SUMMARY OF THE TESTIMONY OF VICTOR C. VAUGHAN

MR. VAUGHAN: I am thoroughly desirous that

something should be done to

regulate the use of preservatives in foods.

MR. BURKE: Where would you draw the line? Where

would you fix the point

beyond which it would be dangerous to go in the use of

benzoic acid, as to

quantity?

MR. VAUGHAN: That brings up a very interesting

point. * * * It seems to me

that that ought to be settled by a commission of

experts, as to what

preservatives could be used and in what amounts they

could be used, and in what

foods they might be used.

MR. STEVENS: In other words, you want a board or

bureau of standards?

MR. VAUGHAN: I think so.

MR. BURKE: Have you not an opinion of your own in

regard to the matter?

MR. VAUGHAN: Yes; I have an opinion of my own, but

that opinion might be

changed by further study of the subject. I am sure

that benzoic, acid in the

quantities in which it is used in tomato catsup, sweet

pickles, etc., does not

do any harm. I should be opposed to the use of

formaldehyde in milk in any

quantity, or the use of any other preservatives in

milk. I have testified

repeatedly against the use of sulphite of soda on

Hamburger steak. I am

thoroughly in sympathy with the Hepburn bill. It does

seem to me, however, that

it is the part of wisdom not to say that preservatives

shall not be used at all,

but to find out what foods need preservatives, and in

what quantities they might

be used with safety.

MR. BURKE: Is not formaldehyde used very generally

now in preserving cream

and milk?

MR. VAUGHAN: I do not think it is used generally.
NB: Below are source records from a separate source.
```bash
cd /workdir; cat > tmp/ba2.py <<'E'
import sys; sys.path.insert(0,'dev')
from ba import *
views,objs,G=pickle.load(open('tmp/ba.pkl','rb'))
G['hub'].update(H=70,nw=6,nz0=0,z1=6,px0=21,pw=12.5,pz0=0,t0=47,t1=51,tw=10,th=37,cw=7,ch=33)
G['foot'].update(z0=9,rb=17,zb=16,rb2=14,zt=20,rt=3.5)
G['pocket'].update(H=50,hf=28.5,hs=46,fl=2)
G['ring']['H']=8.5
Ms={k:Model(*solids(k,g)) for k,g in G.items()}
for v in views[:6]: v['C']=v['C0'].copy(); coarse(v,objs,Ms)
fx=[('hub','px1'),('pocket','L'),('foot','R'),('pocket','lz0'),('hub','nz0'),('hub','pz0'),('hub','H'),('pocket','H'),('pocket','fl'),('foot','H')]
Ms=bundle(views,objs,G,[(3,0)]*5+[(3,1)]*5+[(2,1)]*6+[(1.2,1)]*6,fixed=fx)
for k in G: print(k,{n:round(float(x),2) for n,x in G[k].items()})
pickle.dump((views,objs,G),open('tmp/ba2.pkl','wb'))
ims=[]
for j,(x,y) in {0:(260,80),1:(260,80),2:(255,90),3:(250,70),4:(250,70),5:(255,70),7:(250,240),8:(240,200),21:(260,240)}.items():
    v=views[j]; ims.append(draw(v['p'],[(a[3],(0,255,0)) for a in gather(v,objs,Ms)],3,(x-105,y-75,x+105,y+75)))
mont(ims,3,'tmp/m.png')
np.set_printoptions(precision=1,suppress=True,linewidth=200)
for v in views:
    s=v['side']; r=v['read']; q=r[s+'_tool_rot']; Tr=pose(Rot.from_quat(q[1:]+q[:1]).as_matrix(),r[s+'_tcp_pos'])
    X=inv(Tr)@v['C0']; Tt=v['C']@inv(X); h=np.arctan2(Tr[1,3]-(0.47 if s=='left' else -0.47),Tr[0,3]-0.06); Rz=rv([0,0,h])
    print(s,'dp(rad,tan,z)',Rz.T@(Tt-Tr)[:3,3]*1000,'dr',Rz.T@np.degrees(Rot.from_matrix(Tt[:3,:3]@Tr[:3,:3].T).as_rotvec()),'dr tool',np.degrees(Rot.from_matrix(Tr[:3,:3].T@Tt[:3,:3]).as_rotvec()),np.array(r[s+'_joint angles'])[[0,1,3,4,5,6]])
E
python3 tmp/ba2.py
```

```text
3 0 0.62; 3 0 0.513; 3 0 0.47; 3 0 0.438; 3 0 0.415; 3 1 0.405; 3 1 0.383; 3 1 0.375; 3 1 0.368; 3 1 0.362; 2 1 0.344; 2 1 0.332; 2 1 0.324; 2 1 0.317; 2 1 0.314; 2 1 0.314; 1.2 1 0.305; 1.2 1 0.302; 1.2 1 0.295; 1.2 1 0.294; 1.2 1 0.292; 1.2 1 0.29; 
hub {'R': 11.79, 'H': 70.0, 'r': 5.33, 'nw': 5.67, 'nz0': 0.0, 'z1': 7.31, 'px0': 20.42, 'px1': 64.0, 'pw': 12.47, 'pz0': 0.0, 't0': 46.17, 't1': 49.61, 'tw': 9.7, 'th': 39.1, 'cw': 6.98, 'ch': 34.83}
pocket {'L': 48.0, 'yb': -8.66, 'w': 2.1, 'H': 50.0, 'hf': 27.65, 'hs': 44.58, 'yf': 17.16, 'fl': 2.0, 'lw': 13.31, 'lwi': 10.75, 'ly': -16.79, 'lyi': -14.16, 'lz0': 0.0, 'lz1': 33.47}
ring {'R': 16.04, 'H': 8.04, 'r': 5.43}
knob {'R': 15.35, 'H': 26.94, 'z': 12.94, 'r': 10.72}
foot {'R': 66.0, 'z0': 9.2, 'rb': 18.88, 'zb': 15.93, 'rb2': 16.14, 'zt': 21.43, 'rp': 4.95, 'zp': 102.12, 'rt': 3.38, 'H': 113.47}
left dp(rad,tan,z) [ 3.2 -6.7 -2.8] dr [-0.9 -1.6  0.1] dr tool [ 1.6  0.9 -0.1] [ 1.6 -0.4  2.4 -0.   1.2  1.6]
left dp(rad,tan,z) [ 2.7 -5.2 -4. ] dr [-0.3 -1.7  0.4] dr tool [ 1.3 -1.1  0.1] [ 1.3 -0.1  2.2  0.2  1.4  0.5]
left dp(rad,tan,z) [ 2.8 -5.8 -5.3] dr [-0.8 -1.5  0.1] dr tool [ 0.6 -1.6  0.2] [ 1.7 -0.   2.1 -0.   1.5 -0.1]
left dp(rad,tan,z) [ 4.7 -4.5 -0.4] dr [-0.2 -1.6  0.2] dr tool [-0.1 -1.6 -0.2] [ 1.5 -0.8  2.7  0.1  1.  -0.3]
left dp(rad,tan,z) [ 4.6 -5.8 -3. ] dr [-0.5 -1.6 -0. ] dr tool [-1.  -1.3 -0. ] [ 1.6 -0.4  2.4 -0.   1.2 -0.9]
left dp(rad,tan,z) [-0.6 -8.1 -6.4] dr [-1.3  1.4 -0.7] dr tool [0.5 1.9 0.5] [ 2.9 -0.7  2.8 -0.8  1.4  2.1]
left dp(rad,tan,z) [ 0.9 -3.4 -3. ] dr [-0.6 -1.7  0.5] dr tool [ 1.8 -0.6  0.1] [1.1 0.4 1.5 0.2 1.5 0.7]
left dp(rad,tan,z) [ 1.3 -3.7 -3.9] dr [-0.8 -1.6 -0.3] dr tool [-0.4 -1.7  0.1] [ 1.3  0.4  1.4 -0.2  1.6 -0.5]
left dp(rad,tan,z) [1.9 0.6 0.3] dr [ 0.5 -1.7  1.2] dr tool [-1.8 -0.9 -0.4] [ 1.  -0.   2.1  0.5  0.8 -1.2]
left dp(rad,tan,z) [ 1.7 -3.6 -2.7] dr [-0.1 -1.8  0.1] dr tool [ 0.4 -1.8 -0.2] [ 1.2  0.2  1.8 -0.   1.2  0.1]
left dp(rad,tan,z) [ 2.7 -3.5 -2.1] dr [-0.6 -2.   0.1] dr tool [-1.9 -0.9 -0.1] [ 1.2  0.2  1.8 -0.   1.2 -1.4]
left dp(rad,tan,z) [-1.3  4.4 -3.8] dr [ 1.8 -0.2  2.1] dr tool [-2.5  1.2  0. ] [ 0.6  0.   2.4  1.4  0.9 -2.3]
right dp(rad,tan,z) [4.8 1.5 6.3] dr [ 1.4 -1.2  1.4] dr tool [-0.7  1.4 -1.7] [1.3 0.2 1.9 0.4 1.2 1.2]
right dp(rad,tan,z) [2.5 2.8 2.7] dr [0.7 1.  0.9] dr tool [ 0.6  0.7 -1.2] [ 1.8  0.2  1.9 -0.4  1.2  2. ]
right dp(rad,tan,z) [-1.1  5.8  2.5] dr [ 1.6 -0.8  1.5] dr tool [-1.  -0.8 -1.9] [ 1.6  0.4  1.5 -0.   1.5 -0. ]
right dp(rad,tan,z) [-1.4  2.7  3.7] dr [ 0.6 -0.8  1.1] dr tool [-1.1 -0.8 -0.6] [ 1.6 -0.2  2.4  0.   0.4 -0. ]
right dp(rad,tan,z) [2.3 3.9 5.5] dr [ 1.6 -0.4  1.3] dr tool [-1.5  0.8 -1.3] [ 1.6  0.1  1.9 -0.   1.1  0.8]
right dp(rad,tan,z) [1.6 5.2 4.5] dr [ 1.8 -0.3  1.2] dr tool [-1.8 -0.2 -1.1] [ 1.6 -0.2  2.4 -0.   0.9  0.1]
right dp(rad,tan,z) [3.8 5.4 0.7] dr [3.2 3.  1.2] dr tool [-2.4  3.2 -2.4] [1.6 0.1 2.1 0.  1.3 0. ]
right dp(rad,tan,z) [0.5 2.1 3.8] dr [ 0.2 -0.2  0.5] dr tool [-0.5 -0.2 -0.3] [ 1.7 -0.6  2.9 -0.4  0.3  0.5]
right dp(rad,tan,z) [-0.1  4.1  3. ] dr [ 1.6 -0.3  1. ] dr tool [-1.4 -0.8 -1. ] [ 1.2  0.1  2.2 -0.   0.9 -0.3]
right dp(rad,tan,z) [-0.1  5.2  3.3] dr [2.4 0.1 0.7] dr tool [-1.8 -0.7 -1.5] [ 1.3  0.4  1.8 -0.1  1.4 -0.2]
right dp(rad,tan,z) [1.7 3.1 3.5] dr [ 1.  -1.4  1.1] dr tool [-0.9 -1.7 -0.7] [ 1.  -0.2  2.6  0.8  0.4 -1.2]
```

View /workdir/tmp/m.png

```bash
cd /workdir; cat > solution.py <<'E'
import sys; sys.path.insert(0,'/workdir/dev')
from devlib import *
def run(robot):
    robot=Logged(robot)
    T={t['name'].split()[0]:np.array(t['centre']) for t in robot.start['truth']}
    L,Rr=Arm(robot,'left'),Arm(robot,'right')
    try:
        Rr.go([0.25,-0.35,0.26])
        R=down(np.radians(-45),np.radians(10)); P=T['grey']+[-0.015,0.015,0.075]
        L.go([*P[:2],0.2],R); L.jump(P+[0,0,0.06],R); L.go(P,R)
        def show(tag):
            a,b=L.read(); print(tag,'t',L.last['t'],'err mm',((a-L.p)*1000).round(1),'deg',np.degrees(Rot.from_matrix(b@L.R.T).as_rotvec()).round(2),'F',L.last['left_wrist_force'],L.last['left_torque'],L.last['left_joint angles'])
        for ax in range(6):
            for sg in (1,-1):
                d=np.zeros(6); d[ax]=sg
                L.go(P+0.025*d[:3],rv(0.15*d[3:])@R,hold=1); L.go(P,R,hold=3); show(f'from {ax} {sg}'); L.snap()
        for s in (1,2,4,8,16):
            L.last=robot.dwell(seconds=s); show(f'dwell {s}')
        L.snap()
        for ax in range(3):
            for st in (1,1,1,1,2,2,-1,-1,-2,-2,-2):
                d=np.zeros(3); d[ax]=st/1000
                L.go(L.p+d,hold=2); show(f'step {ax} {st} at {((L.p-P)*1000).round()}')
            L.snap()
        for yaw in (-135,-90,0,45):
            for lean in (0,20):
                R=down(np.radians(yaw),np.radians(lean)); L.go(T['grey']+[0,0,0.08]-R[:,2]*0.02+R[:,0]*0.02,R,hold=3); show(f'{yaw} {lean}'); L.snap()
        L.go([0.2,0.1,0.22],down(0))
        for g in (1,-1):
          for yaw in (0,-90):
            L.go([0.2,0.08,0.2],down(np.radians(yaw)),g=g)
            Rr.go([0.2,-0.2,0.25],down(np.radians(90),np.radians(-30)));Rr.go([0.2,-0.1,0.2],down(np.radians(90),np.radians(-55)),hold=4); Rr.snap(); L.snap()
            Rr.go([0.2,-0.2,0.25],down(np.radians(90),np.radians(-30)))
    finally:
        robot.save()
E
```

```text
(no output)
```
It is used to some extent.

MR. BURKE: Where cream is gathered up and shipped

some distance to a creamery

they use some preservatives, and usually formaldehyde,

do they not?

MR. VAUGHAN: I do not know. I have not found much

formaldehyde in cream.

Borax is used some, and one-half of one per cent of

boric acid is used.

Formaldehyde is used to some extent.

MR. MANN: Do you understand that the Hepburn bill

absolutely forbids the use

of preservatives?

MR. VAUGHAN: No, Sir; but I find that it puts into

the hands of one man, or

of one Department, at least, the question of deciding

as to the harmfulness of

preservatives.

MR, MANN: You say in the hands of one man or of one

Department. Eventually it

must be put into the hands of somebody to decide the

question, in your opinion,

I take it?

MR. VAUGHAN: Certainly, certainly.

MR. TOWNSEND: Right there I want to ask you this

question; as I understand,

some experiments have been made with benzoic acid to

determine whether it is

harmful or not, by giving doses of pure benzoic acid

to patients. What have you

to say in regard to that method of determining the

safety of benzoic

acid--whether it is harmful or otherwise?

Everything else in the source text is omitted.